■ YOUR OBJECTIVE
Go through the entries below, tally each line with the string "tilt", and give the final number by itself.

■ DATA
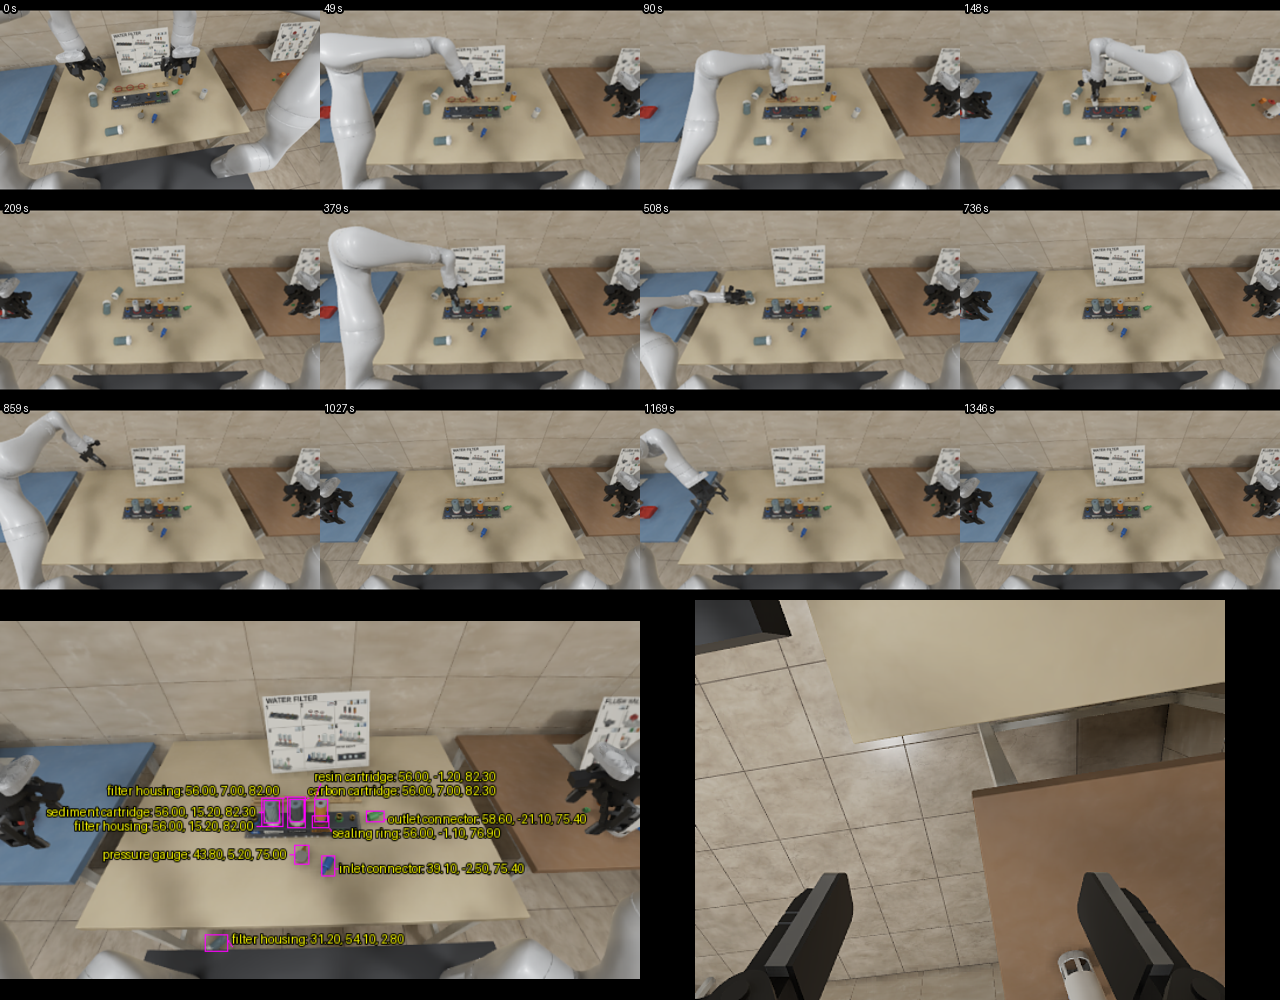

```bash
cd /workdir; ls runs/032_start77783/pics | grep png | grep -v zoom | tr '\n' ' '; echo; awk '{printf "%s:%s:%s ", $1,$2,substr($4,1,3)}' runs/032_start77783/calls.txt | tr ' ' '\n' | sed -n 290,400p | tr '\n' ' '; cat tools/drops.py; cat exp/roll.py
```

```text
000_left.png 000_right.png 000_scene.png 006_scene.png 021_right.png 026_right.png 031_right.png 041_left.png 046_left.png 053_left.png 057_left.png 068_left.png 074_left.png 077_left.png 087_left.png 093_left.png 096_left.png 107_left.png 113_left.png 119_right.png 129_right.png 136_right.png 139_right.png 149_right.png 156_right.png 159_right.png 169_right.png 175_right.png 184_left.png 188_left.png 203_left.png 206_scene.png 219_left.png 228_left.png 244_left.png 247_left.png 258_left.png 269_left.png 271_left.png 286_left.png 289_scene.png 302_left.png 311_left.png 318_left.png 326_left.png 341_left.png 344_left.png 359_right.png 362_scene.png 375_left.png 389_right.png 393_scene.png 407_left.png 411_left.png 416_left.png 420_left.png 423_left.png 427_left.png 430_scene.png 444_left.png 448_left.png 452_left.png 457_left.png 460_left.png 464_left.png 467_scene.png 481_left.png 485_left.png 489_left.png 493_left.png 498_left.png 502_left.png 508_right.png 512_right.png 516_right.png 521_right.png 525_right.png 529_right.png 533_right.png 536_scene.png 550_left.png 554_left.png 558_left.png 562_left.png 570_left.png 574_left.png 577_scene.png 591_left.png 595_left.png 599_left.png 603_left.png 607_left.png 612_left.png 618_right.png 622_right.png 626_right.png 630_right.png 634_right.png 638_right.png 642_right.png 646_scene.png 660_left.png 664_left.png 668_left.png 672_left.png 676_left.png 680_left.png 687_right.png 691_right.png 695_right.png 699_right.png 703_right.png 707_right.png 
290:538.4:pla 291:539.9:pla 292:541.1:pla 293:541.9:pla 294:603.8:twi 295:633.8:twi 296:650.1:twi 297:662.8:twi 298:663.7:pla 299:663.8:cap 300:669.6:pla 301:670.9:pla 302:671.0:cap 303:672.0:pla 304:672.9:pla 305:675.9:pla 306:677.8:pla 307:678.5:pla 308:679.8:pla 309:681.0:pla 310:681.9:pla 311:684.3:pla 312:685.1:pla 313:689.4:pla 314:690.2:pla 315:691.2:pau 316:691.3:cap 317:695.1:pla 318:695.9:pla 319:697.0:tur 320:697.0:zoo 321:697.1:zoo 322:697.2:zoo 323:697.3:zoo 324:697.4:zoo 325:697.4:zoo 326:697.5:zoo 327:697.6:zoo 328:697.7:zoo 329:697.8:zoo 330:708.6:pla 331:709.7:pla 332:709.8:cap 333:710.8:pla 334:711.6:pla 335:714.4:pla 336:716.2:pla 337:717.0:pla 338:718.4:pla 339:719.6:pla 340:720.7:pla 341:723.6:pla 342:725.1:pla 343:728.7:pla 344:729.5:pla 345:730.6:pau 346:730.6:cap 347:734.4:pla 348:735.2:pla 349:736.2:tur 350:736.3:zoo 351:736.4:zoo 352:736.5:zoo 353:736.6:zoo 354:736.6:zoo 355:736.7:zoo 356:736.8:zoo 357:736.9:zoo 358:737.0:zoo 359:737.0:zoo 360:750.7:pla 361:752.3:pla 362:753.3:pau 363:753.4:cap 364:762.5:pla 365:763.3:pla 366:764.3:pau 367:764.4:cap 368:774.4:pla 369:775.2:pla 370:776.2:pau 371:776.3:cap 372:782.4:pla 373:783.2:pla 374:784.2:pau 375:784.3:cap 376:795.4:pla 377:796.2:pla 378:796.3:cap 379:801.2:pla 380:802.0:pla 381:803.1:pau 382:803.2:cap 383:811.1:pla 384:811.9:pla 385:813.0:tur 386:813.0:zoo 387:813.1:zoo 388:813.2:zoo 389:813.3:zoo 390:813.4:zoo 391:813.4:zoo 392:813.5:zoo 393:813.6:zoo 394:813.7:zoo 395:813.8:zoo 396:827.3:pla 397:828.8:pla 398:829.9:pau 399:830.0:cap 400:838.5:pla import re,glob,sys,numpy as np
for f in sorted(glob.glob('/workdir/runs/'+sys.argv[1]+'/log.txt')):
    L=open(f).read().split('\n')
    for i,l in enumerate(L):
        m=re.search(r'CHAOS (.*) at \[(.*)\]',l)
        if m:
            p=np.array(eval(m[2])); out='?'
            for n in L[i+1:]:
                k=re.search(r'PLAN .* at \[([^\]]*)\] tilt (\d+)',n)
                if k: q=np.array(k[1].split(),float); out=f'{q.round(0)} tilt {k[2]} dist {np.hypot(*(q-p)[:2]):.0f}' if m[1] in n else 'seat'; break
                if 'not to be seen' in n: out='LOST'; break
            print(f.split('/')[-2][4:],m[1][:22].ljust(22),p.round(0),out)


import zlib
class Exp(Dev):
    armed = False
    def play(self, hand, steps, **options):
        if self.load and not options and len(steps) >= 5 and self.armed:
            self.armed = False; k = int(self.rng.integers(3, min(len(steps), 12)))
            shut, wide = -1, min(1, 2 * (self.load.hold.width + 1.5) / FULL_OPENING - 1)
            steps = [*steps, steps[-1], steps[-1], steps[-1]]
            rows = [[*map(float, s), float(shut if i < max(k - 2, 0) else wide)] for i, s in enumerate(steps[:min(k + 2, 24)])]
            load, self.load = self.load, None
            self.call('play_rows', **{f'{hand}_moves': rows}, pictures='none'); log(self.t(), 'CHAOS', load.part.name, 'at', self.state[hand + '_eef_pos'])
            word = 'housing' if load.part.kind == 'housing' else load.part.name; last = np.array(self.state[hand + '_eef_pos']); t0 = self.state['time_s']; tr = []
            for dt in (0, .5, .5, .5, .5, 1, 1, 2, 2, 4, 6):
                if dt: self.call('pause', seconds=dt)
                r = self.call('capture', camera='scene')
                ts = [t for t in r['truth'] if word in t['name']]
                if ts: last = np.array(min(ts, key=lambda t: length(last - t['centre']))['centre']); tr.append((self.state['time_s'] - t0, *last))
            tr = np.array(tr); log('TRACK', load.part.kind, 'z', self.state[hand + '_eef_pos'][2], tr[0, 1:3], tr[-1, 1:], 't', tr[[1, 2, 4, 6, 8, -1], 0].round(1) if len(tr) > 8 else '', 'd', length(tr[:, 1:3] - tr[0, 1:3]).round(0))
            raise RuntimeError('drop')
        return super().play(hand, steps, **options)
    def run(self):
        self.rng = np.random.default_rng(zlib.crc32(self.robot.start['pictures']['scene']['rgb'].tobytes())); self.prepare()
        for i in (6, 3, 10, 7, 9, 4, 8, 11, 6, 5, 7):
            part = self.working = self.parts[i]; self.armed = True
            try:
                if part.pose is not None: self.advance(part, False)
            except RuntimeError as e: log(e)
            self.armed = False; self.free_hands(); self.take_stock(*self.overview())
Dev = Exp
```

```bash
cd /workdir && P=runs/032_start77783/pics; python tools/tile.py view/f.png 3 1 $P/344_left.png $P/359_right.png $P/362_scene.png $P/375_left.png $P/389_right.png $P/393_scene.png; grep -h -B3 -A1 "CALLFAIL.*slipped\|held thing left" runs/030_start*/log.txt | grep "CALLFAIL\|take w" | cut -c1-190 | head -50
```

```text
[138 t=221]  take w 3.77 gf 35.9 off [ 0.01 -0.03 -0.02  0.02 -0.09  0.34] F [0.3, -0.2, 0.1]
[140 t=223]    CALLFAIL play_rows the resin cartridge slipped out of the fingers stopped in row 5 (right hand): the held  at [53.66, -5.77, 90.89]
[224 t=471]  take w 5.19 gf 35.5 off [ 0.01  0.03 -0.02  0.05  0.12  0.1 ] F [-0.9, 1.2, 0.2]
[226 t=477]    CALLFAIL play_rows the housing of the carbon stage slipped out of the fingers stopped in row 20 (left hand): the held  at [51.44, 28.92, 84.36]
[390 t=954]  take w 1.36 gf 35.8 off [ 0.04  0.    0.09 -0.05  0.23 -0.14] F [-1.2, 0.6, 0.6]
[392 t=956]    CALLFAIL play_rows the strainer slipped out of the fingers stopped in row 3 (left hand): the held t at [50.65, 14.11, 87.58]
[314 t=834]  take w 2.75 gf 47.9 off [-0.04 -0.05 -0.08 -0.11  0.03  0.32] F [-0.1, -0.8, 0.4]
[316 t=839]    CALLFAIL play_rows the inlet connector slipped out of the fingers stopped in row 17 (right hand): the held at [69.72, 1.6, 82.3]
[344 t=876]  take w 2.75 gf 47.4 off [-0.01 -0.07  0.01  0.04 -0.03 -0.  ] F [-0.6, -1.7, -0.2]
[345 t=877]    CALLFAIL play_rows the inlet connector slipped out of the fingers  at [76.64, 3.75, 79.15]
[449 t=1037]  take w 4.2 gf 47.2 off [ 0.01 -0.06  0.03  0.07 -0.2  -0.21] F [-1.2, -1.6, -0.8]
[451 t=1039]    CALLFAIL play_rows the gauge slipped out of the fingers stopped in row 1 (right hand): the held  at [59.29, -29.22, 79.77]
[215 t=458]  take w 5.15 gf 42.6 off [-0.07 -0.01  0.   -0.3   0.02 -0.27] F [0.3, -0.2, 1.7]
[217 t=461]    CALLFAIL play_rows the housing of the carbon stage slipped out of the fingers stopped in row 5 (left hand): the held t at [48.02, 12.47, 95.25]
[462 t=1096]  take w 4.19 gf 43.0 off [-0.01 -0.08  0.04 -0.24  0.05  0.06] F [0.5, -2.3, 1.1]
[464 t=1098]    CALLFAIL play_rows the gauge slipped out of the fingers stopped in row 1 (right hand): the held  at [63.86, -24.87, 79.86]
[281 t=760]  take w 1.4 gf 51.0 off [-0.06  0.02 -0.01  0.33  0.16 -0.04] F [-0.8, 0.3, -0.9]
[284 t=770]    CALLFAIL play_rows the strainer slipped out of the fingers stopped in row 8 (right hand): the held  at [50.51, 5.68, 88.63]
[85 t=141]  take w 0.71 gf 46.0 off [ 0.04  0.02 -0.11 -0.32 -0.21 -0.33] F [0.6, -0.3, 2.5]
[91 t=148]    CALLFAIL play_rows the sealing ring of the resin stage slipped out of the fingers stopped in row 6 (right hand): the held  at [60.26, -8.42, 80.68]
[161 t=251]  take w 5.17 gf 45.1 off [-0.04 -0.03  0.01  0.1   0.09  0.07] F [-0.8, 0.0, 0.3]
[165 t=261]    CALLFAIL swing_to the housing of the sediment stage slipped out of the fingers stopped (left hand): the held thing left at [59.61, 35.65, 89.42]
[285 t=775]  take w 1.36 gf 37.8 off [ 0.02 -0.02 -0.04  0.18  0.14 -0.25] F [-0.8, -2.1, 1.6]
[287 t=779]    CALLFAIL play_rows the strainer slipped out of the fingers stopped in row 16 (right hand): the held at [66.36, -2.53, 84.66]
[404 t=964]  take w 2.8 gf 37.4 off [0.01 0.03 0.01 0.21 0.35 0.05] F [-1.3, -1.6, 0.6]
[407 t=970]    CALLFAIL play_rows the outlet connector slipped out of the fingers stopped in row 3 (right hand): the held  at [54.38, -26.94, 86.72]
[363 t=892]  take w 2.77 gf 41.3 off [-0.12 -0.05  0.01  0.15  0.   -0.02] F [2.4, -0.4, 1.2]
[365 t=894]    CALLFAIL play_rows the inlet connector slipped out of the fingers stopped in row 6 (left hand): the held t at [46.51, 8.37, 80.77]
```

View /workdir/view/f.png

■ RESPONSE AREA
2